Friday, January 14, 2011

On fixing things

I love parallels between events in my life and even between mine and those of others you may find in books. The last few weeks I have come to see another. On the way home for Christmas this year, I was hit from the side by a driver that lost control. It truly was a miracle we were not hurt; Miatas are not the largest of cars, but my little red convertible was totaled. it had provem to be a very nice little car that ran most of the time without glitches. It was worth to me every penny I put into it, however upon analysis by Allstate Insurance, I realized that the actual value of the car on the market was much less because of its previously rebuilt title. The world knew not of its true worth. So now I am faced with an interesting decision. Do I repair it to its former glory, knowing every cent i put into it above its lowered value will only return me 50%? Or do I just get it off my hands, pit the whole thing behind me and move on? Even though I had this car for a short time, I had fallen head over heels for it. I had searched long and hard for a car that I felt went well with who I am, one that I fit well in. To me it was much more than a car. And as long as I do not try to get sell it or get in another wreck, (even beyond my control) it will still hold its full value in my eyes. So is it really worth fixing?
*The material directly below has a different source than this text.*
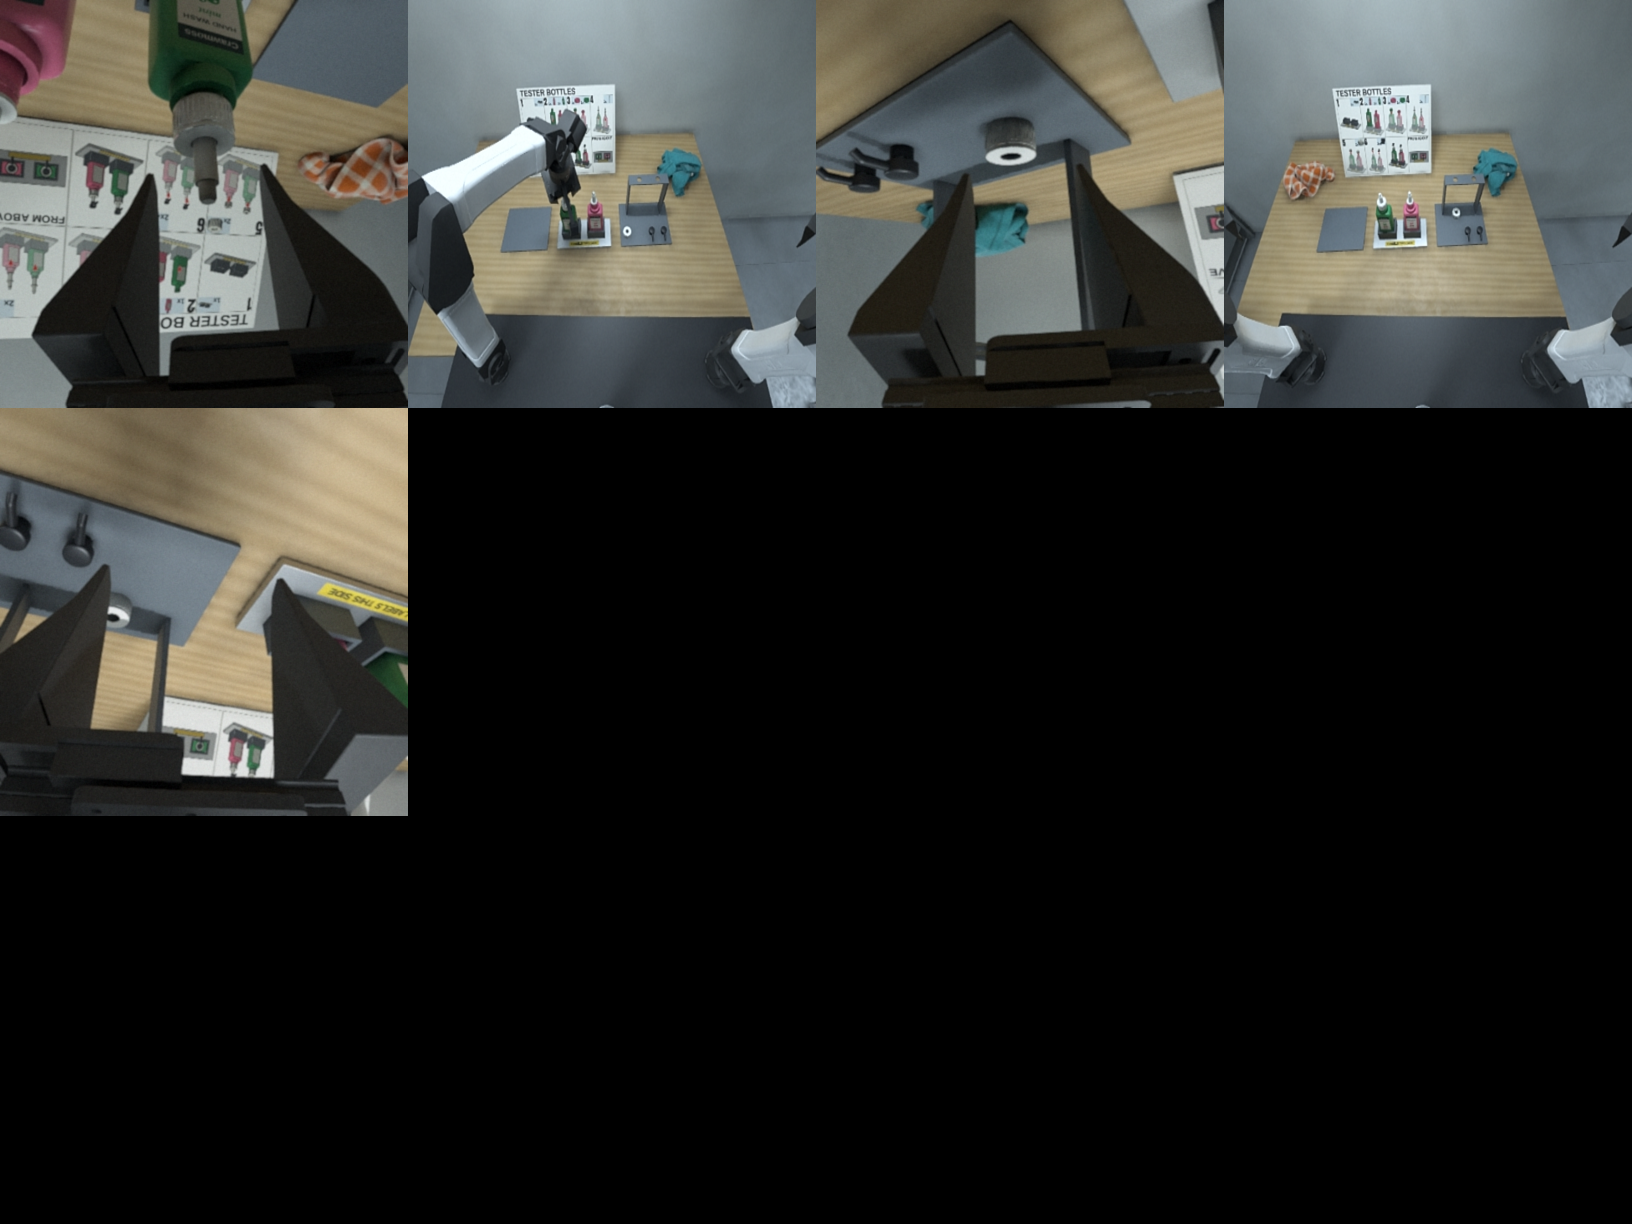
What really is?

Friday, November 12, 2010

On mindfullness & the radio

It's Friday and Ive spent the last hour with my homework on my lap but noy doing anything at all. I have no desire whatsoever to do it I'm so ready for the weekend. So natutally the question arises, Why? Im thinking a bit deeper than te regular arguments of the Friday phenomenon, because this isny the only place that Ive seen a total lack of motivation and evotion the now because of the anticipation if the future. The best, and worst, example of this is the attitude of many 23 month old missionaries. They've spent 23 months giving everuthjng they've got(some not so much) but afterwrd they find it harder and harder to concentrate and put the same effort into what they are doing. they cease to enjoy it. So why? It isnt just anticipation for the future either. Just as much distraction comes from current trains of thought. The solution I believe lies in eastern meditation techniques. Recently I did and experiment where I lived as a pseudomonk for two weeks. During this time I practiced meditation and learned much about an idea called mindfullness. The idea that our minds are 100% involved in everything we do from washing dishes to work. Its the opposite of multitasking. So as I becone more mindful of what I am doing I shouls be doibg it better and accomplishing much more by accomplishing much less. I am actually practicing the exact oppiositr right now, writing this blog while learning how to run ANSYS. Solution? Maybe find a time where I am completely and uterlly ivolved in what I am doing. Eg a kiss, conversation with a friend, or listening to the radio. This morning I got in my car and Nickelback was playing. Its been a while since I listened to them so I did and let all other thoughts go. Although maybe I accomplished very little I discovered a moment of mindfullness. Now if I can only apply that in all that I do, perhaps I can accomplish so much more, using so much less of my mental resources.